# AoC 2015 Puzzle 17

###### Info

I solved this puzzle. You can find the code here, but I have yet to write a good explanation of the solution here. I will do this shortly, thank you for your patience.

## Day 17: No Such Thing as Too Much

The elves bought too much eggnog again - 150 liters this time. To fit it all into your refrigerator, you'll need to move it into smaller containers. You take an inventory of the capacities of the available containers.

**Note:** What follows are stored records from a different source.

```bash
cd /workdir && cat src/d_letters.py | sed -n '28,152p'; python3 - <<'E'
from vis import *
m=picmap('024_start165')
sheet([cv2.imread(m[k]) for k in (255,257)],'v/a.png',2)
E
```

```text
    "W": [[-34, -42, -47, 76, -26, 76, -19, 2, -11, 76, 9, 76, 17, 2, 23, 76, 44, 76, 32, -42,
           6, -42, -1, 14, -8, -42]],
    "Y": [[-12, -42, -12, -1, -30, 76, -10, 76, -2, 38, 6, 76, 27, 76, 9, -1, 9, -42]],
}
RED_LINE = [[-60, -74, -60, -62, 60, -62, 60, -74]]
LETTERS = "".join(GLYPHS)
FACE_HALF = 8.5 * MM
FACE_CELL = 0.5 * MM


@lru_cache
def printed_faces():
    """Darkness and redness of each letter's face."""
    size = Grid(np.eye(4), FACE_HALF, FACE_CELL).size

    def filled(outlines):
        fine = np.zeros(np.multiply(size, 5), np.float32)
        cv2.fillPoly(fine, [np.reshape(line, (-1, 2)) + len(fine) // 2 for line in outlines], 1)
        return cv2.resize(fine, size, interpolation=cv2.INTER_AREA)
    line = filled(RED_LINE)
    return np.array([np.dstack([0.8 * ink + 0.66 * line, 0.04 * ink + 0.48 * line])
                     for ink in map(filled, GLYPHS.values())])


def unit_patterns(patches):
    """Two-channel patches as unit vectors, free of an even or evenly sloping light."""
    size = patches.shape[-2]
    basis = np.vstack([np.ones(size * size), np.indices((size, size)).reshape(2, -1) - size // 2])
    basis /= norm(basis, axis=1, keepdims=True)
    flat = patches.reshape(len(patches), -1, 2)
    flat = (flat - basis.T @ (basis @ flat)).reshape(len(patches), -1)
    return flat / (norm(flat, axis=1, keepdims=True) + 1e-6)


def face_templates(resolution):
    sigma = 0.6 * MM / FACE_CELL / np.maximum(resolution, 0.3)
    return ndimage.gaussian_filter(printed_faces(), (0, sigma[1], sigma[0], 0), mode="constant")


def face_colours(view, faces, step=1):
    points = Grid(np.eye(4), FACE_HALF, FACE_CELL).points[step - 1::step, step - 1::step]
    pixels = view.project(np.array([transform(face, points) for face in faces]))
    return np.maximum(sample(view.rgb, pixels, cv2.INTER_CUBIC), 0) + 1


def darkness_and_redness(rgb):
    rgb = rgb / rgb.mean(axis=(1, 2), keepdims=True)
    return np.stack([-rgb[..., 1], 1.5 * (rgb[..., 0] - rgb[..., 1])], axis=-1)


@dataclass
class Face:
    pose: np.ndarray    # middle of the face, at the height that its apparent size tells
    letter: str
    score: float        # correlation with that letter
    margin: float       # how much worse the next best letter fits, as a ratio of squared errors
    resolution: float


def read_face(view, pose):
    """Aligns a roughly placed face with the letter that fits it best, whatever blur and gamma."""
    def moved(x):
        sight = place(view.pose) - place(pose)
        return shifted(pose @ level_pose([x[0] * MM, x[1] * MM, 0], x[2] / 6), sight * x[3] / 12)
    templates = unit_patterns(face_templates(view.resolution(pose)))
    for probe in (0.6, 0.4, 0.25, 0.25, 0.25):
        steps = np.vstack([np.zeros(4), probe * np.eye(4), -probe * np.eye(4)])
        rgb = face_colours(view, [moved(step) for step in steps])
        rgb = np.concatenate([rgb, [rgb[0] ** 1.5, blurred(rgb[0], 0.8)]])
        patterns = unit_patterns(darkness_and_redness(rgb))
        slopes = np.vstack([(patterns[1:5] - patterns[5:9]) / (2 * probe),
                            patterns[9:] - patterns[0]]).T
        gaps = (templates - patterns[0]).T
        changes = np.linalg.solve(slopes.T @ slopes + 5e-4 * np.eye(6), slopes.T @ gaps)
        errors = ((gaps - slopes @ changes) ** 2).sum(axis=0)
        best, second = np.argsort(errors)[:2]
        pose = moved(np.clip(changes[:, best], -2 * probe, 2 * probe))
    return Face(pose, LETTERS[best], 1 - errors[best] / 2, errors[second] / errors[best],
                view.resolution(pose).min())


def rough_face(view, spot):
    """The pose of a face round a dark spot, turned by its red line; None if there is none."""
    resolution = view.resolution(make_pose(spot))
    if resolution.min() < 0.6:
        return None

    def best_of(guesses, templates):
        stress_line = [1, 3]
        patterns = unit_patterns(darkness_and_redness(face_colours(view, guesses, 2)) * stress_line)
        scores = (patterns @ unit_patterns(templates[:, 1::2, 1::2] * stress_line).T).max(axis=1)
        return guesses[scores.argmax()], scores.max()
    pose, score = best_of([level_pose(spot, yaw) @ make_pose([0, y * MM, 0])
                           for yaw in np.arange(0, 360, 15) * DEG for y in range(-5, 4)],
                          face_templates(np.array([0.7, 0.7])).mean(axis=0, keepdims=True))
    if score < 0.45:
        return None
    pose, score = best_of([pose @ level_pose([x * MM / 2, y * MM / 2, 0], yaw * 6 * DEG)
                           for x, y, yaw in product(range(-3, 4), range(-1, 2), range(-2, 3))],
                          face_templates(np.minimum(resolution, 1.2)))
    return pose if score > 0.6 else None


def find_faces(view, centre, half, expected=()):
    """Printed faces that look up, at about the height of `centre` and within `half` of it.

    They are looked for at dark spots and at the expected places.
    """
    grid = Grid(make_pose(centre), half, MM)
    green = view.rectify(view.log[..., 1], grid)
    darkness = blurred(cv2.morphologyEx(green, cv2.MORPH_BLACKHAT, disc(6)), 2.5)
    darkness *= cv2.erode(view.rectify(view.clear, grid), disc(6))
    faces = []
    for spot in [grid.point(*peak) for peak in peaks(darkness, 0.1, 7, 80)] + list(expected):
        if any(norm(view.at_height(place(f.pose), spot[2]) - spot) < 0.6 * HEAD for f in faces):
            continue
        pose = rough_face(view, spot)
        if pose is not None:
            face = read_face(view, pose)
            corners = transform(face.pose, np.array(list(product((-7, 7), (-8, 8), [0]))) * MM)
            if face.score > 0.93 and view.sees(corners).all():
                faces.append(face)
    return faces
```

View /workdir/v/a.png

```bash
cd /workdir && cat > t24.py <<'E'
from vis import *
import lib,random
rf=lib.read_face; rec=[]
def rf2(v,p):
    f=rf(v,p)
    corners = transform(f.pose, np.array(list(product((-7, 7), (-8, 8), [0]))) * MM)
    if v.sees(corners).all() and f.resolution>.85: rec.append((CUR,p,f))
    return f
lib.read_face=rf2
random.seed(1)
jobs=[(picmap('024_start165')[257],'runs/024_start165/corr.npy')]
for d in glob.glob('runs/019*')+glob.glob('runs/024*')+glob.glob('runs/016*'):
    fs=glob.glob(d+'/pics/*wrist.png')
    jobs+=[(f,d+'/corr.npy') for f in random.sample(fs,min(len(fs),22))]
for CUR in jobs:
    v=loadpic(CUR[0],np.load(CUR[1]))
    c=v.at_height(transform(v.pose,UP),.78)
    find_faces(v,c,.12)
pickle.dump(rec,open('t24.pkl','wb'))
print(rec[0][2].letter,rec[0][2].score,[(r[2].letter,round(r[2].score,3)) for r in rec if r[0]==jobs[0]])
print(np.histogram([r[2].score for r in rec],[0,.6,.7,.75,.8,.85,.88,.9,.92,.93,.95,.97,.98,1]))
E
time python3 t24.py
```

For example, suppose you have containers of size 20, 15, 10, 5, and 5 liters. If you need to store 25 liters, there are four ways to do it:

• 15 and 10
• 20 and 5 (the first 5)
• 20 and 5 (the second 5)
• 15, 5, and 5

Filling all containers entirely, how many different combinations of containers can exactly fit all 150 liters of eggnog?

### Part 2

While playing with all the containers in the kitchen, another load of eggnog arrives! The shipping and receiving department is requesting as many containers as you can spare.

Find the minimum number of containers that can exactly fit all 150 liters of eggnog. How many different ways can you fill that number of containers and still hold exactly 150 litres?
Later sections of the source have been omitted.